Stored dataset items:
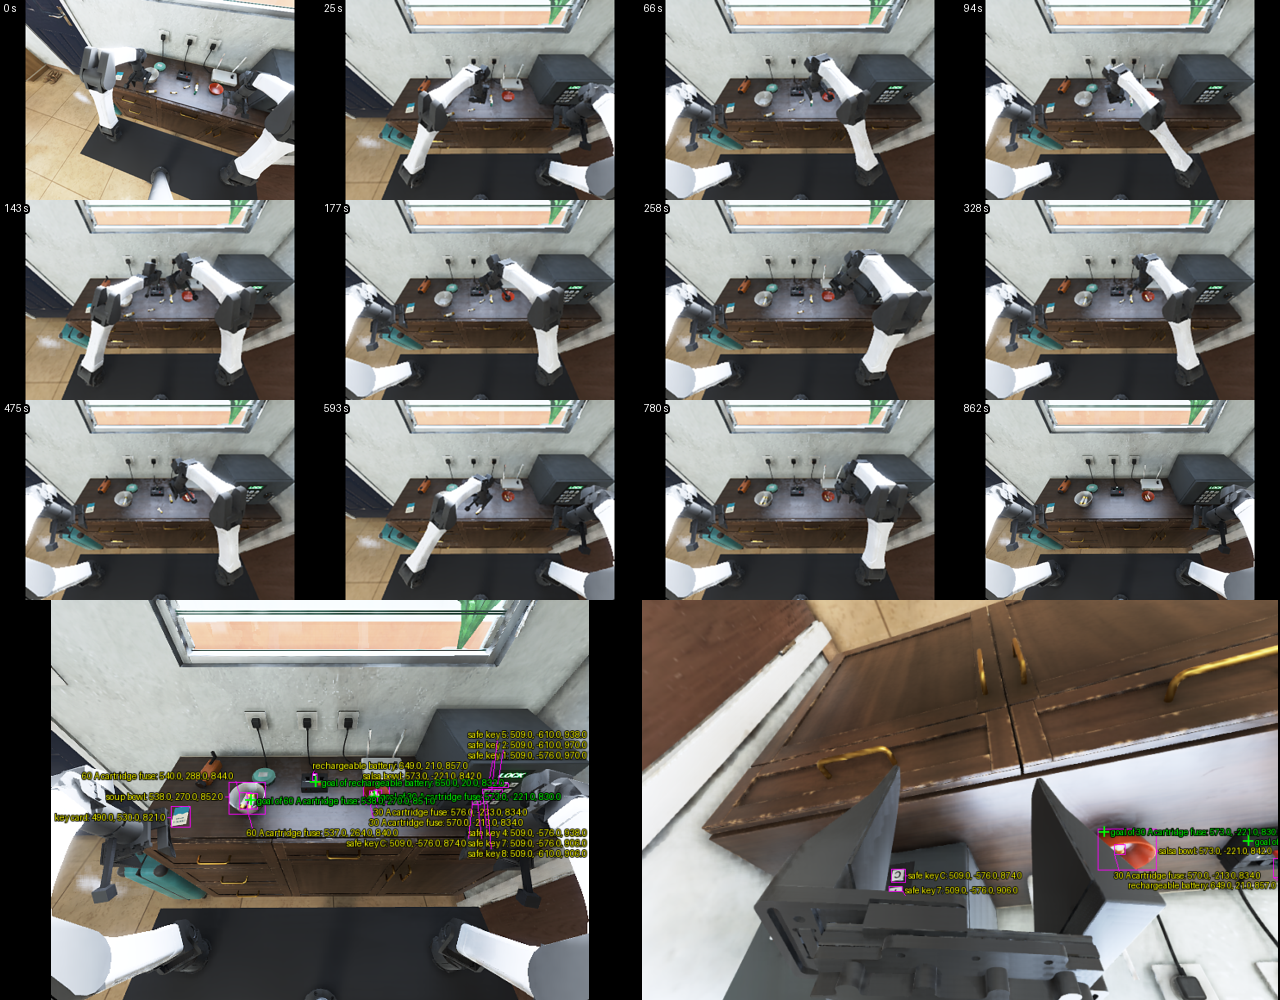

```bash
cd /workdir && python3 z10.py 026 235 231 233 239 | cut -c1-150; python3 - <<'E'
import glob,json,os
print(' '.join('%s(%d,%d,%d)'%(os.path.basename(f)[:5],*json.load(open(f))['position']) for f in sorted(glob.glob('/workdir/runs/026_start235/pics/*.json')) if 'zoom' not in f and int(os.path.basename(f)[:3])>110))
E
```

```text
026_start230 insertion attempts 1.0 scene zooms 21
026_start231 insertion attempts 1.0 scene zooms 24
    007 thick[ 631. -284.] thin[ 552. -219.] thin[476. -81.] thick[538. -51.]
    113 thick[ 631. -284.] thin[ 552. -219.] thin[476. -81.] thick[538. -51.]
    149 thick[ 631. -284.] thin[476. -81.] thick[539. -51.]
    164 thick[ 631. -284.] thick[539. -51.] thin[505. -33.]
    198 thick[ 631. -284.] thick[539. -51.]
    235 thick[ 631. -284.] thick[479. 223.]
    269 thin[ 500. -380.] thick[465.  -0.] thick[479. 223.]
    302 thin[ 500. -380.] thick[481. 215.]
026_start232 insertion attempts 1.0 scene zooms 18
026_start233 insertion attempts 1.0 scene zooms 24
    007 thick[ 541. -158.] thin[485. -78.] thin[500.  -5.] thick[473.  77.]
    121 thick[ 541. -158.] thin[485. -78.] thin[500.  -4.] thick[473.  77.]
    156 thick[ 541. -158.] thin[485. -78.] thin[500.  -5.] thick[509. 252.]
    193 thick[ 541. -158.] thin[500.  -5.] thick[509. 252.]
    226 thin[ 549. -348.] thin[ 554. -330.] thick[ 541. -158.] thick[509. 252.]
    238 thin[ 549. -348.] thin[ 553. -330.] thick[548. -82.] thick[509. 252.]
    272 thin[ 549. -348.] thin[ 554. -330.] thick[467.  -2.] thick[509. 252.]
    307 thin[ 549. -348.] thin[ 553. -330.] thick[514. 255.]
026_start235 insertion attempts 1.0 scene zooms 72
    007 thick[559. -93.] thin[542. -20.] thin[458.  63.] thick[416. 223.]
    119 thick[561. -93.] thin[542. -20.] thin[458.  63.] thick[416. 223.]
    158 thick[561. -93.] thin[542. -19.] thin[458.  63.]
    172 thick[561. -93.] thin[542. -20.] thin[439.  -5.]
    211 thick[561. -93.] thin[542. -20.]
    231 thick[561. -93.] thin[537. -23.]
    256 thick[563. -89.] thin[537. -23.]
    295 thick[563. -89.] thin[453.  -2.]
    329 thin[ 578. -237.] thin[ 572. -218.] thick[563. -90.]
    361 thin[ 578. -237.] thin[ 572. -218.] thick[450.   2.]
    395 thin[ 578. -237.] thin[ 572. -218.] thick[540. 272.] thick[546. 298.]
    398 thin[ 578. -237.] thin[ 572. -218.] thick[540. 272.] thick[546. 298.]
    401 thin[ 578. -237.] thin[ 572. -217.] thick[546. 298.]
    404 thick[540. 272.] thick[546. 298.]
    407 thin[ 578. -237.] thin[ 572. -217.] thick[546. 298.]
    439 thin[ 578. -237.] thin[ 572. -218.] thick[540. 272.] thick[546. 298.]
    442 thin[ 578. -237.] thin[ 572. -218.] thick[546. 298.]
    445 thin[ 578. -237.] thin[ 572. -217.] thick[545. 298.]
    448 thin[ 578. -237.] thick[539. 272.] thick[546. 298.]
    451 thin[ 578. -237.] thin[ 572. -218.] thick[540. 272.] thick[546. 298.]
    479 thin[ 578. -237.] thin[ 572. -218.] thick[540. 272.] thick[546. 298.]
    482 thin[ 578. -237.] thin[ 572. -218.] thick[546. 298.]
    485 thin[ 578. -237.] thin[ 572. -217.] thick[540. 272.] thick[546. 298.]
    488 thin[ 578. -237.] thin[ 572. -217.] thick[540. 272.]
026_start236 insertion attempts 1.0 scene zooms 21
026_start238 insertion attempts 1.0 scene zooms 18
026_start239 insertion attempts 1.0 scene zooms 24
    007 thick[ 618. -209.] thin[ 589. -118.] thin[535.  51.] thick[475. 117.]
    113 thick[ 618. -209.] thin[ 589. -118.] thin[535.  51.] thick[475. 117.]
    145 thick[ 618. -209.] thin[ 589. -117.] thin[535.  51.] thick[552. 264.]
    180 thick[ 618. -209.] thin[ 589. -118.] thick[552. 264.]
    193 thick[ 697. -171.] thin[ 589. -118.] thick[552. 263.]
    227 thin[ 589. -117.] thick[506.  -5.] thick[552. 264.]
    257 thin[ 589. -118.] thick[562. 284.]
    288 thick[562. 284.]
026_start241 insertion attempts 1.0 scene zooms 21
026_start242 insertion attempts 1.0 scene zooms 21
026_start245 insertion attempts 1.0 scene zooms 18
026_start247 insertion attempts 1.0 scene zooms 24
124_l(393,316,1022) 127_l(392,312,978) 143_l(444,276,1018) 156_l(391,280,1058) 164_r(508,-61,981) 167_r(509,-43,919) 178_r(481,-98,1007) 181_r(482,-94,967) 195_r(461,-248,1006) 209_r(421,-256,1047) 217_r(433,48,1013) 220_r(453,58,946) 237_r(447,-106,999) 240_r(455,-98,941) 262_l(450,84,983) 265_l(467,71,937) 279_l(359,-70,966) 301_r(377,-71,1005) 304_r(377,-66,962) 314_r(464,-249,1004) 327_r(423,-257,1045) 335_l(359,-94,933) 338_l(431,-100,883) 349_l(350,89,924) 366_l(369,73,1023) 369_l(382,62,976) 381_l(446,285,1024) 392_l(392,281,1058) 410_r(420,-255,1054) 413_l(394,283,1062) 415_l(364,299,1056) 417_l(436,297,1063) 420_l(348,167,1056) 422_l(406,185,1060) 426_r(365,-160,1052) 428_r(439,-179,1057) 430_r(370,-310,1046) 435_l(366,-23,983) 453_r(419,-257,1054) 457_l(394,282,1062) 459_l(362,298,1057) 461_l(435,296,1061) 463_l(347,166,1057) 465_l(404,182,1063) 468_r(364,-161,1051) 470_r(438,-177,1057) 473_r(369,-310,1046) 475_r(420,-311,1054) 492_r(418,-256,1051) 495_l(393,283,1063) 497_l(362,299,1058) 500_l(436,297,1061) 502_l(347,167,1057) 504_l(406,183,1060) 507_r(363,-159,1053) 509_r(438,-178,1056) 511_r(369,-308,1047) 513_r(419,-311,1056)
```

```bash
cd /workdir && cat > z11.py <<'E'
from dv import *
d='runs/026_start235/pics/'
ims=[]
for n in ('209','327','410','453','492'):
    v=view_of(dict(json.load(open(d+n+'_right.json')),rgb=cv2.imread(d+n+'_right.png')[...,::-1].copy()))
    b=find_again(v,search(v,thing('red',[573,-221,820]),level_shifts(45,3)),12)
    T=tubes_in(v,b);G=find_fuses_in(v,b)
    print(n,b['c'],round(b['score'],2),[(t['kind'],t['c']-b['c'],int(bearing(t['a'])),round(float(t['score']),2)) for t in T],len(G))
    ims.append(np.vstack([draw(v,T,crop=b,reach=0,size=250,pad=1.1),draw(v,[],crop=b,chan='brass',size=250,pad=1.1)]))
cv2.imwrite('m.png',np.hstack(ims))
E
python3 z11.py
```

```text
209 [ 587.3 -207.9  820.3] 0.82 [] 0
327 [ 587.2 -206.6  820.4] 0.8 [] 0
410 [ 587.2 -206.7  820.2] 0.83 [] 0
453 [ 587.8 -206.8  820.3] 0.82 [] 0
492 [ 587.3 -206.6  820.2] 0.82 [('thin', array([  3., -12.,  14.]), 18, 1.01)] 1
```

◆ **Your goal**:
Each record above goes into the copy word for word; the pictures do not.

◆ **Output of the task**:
```bash
cd /workdir && python3 z10.py 026 235 231 233 239 | cut -c1-150; python3 - <<'E'
import glob,json,os
print(' '.join('%s(%d,%d,%d)'%(os.path.basename(f)[:5],*json.load(open(f))['position']) for f in sorted(glob.glob('/workdir/runs/026_start235/pics/*.json')) if 'zoom' not in f and int(os.path.basename(f)[:3])>110))
E
```

```text
026_start230 insertion attempts 1.0 scene zooms 21
026_start231 insertion attempts 1.0 scene zooms 24
    007 thick[ 631. -284.] thin[ 552. -219.] thin[476. -81.] thick[538. -51.]
    113 thick[ 631. -284.] thin[ 552. -219.] thin[476. -81.] thick[538. -51.]
    149 thick[ 631. -284.] thin[476. -81.] thick[539. -51.]
    164 thick[ 631. -284.] thick[539. -51.] thin[505. -33.]
    198 thick[ 631. -284.] thick[539. -51.]
    235 thick[ 631. -284.] thick[479. 223.]
    269 thin[ 500. -380.] thick[465.  -0.] thick[479. 223.]
    302 thin[ 500. -380.] thick[481. 215.]
026_start232 insertion attempts 1.0 scene zooms 18
026_start233 insertion attempts 1.0 scene zooms 24
    007 thick[ 541. -158.] thin[485. -78.] thin[500.  -5.] thick[473.  77.]
    121 thick[ 541. -158.] thin[485. -78.] thin[500.  -4.] thick[473.  77.]
    156 thick[ 541. -158.] thin[485. -78.] thin[500.  -5.] thick[509. 252.]
    193 thick[ 541. -158.] thin[500.  -5.] thick[509. 252.]
    226 thin[ 549. -348.] thin[ 554. -330.] thick[ 541. -158.] thick[509. 252.]
    238 thin[ 549. -348.] thin[ 553. -330.] thick[548. -82.] thick[509. 252.]
    272 thin[ 549. -348.] thin[ 554. -330.] thick[467.  -2.] thick[509. 252.]
    307 thin[ 549. -348.] thin[ 553. -330.] thick[514. 255.]
026_start235 insertion attempts 1.0 scene zooms 72
    007 thick[559. -93.] thin[542. -20.] thin[458.  63.] thick[416. 223.]
    119 thick[561. -93.] thin[542. -20.] thin[458.  63.] thick[416. 223.]
    158 thick[561. -93.] thin[542. -19.] thin[458.  63.]
    172 thick[561. -93.] thin[542. -20.] thin[439.  -5.]
    211 thick[561. -93.] thin[542. -20.]
    231 thick[561. -93.] thin[537. -23.]
    256 thick[563. -89.] thin[537. -23.]
    295 thick[563. -89.] thin[453.  -2.]
    329 thin[ 578. -237.] thin[ 572. -218.] thick[563. -90.]
    361 thin[ 578. -237.] thin[ 572. -218.] thick[450.   2.]
    395 thin[ 578. -237.] thin[ 572. -218.] thick[540. 272.] thick[546. 298.]
    398 thin[ 578. -237.] thin[ 572. -218.] thick[540. 272.] thick[546. 298.]
    401 thin[ 578. -237.] thin[ 572. -217.] thick[546. 298.]
    404 thick[540. 272.] thick[546. 298.]
    407 thin[ 578. -237.] thin[ 572. -217.] thick[546. 298.]
    439 thin[ 578. -237.] thin[ 572. -218.] thick[540. 272.] thick[546. 298.]
    442 thin[ 578. -237.] thin[ 572. -218.] thick[546. 298.]
    445 thin[ 578. -237.] thin[ 572. -217.] thick[545. 298.]
    448 thin[ 578. -237.] thick[539. 272.] thick[546. 298.]
    451 thin[ 578. -237.] thin[ 572. -218.] thick[540. 272.] thick[546. 298.]
    479 thin[ 578. -237.] thin[ 572. -218.] thick[540. 272.] thick[546. 298.]
    482 thin[ 578. -237.] thin[ 572. -218.] thick[546. 298.]
    485 thin[ 578. -237.] thin[ 572. -217.] thick[540. 272.] thick[546. 298.]
    488 thin[ 578. -237.] thin[ 572. -217.] thick[540. 272.]
026_start236 insertion attempts 1.0 scene zooms 21
026_start238 insertion attempts 1.0 scene zooms 18
026_start239 insertion attempts 1.0 scene zooms 24
    007 thick[ 618. -209.] thin[ 589. -118.] thin[535.  51.] thick[475. 117.]
    113 thick[ 618. -209.] thin[ 589. -118.] thin[535.  51.] thick[475. 117.]
    145 thick[ 618. -209.] thin[ 589. -117.] thin[535.  51.] thick[552. 264.]
    180 thick[ 618. -209.] thin[ 589. -118.] thick[552. 264.]
    193 thick[ 697. -171.] thin[ 589. -118.] thick[552. 263.]
    227 thin[ 589. -117.] thick[506.  -5.] thick[552. 264.]
    257 thin[ 589. -118.] thick[562. 284.]
    288 thick[562. 284.]
026_start241 insertion attempts 1.0 scene zooms 21
026_start242 insertion attempts 1.0 scene zooms 21
026_start245 insertion attempts 1.0 scene zooms 18
026_start247 insertion attempts 1.0 scene zooms 24
124_l(393,316,1022) 127_l(392,312,978) 143_l(444,276,1018) 156_l(391,280,1058) 164_r(508,-61,981) 167_r(509,-43,919) 178_r(481,-98,1007) 181_r(482,-94,967) 195_r(461,-248,1006) 209_r(421,-256,1047) 217_r(433,48,1013) 220_r(453,58,946) 237_r(447,-106,999) 240_r(455,-98,941) 262_l(450,84,983) 265_l(467,71,937) 279_l(359,-70,966) 301_r(377,-71,1005) 304_r(377,-66,962) 314_r(464,-249,1004) 327_r(423,-257,1045) 335_l(359,-94,933) 338_l(431,-100,883) 349_l(350,89,924) 366_l(369,73,1023) 369_l(382,62,976) 381_l(446,285,1024) 392_l(392,281,1058) 410_r(420,-255,1054) 413_l(394,283,1062) 415_l(364,299,1056) 417_l(436,297,1063) 420_l(348,167,1056) 422_l(406,185,1060) 426_r(365,-160,1052) 428_r(439,-179,1057) 430_r(370,-310,1046) 435_l(366,-23,983) 453_r(419,-257,1054) 457_l(394,282,1062) 459_l(362,298,1057) 461_l(435,296,1061) 463_l(347,166,1057) 465_l(404,182,1063) 468_r(364,-161,1051) 470_r(438,-177,1057) 473_r(369,-310,1046) 475_r(420,-311,1054) 492_r(418,-256,1051) 495_l(393,283,1063) 497_l(362,299,1058) 500_l(436,297,1061) 502_l(347,167,1057) 504_l(406,183,1060) 507_r(363,-159,1053) 509_r(438,-178,1056) 511_r(369,-308,1047) 513_r(419,-311,1056)
```

```bash
cd /workdir && cat > z11.py <<'E'
from dv import *
d='runs/026_start235/pics/'
ims=[]
for n in ('209','327','410','453','492'):
    v=view_of(dict(json.load(open(d+n+'_right.json')),rgb=cv2.imread(d+n+'_right.png')[...,::-1].copy()))
    b=find_again(v,search(v,thing('red',[573,-221,820]),level_shifts(45,3)),12)
    T=tubes_in(v,b);G=find_fuses_in(v,b)
    print(n,b['c'],round(b['score'],2),[(t['kind'],t['c']-b['c'],int(bearing(t['a'])),round(float(t['score']),2)) for t in T],len(G))
    ims.append(np.vstack([draw(v,T,crop=b,reach=0,size=250,pad=1.1),draw(v,[],crop=b,chan='brass',size=250,pad=1.1)]))
cv2.imwrite('m.png',np.hstack(ims))
E
python3 z11.py
```

```text
209 [ 587.3 -207.9  820.3] 0.82 [] 0
327 [ 587.2 -206.6  820.4] 0.8 [] 0
410 [ 587.2 -206.7  820.2] 0.83 [] 0
453 [ 587.8 -206.8  820.3] 0.82 [] 0
492 [ 587.3 -206.6  820.2] 0.82 [('thin', array([  3., -12.,  14.]), 18, 1.01)] 1
```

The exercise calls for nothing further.